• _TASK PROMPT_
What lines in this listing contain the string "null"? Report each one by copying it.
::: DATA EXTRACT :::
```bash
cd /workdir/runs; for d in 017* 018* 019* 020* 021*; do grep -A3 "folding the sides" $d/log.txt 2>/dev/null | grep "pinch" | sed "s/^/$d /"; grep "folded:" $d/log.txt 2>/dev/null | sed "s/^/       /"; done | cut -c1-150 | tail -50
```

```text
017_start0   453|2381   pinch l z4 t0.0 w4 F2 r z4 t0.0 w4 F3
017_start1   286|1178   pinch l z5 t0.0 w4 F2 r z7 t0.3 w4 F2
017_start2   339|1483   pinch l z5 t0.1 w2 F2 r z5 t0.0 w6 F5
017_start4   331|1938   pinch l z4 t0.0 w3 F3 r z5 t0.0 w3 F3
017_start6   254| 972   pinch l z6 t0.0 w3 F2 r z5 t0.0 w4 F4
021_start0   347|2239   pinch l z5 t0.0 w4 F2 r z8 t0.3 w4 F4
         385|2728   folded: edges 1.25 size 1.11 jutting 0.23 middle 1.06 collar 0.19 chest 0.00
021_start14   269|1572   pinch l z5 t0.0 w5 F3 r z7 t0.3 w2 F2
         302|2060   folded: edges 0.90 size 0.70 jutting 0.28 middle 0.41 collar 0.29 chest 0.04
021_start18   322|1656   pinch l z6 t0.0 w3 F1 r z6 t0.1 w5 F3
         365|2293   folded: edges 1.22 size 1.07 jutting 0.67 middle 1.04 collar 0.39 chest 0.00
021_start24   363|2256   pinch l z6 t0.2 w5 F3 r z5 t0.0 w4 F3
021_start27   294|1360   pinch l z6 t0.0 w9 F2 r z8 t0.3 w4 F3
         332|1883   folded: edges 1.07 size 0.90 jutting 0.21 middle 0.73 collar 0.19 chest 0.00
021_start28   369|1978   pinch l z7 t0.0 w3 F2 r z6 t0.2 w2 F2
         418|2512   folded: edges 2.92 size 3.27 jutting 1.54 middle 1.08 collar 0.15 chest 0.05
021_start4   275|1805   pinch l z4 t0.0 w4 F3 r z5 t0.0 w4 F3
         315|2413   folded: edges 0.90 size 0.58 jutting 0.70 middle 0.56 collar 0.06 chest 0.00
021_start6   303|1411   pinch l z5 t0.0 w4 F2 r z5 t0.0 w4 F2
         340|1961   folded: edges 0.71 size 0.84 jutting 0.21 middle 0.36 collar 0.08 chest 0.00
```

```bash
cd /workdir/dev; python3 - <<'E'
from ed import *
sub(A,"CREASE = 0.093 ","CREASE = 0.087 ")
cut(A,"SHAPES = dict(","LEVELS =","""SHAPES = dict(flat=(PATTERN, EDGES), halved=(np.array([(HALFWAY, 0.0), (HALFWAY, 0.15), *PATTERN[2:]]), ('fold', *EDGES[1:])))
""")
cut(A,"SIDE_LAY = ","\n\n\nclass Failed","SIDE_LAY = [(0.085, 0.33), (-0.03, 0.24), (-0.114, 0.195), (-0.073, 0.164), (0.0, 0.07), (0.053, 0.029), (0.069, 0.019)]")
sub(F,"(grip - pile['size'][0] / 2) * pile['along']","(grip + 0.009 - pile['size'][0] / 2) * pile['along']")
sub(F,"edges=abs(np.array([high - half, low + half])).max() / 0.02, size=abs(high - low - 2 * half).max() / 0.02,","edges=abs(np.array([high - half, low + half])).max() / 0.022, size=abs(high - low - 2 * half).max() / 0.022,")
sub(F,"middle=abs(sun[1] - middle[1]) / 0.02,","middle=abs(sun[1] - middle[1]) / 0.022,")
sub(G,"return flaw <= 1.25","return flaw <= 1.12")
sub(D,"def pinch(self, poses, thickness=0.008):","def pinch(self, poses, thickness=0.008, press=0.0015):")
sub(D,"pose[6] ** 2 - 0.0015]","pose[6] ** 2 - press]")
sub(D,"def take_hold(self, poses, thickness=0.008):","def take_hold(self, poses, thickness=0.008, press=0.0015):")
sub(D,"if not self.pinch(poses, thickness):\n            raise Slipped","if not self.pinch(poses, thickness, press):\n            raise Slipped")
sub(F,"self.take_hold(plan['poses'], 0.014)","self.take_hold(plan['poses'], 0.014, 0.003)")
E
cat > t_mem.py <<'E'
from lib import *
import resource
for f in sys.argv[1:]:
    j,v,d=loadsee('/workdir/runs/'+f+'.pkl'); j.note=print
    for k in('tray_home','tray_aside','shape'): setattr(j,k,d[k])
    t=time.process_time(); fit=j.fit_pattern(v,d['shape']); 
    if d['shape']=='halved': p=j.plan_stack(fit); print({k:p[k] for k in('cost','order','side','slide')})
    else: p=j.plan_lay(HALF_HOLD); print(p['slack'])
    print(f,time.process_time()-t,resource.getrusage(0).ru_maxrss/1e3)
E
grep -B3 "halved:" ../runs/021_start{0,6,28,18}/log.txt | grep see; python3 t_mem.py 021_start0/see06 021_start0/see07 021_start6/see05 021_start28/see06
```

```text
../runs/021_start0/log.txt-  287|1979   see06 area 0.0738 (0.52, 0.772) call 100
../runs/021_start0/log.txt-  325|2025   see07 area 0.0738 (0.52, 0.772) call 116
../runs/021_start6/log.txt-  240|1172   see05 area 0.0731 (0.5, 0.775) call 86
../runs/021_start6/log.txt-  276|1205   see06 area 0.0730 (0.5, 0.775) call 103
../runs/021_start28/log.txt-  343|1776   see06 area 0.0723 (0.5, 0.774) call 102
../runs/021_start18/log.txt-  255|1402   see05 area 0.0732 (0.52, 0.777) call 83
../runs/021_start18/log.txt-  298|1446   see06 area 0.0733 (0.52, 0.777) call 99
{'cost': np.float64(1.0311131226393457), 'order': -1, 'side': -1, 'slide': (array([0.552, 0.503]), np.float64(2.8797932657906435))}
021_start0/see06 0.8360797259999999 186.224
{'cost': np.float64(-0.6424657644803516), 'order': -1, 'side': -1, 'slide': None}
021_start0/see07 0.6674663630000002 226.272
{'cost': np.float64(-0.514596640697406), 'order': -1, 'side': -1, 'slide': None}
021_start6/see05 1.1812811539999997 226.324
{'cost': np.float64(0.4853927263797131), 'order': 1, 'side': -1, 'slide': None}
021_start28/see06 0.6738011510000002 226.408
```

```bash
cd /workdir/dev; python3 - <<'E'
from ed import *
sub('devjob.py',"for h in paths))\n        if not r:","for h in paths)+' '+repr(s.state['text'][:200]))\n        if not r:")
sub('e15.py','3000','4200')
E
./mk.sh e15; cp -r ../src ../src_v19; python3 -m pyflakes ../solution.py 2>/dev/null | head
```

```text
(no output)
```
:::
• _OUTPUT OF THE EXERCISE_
cd /workdir/runs; for d in 017* 018* 019* 020* 021*; do grep -A3 "folding the sides" $d/log.txt 2>/dev/null | grep "pinch" | sed "s/^/$d /"; grep "folded:" $d/log.txt 2>/dev/null | sed "s/^/       /"; done | cut -c1-150 | tail -50
./mk.sh e15; cp -r ../src ../src_v19; python3 -m pyflakes ../solution.py 2>/dev/null | head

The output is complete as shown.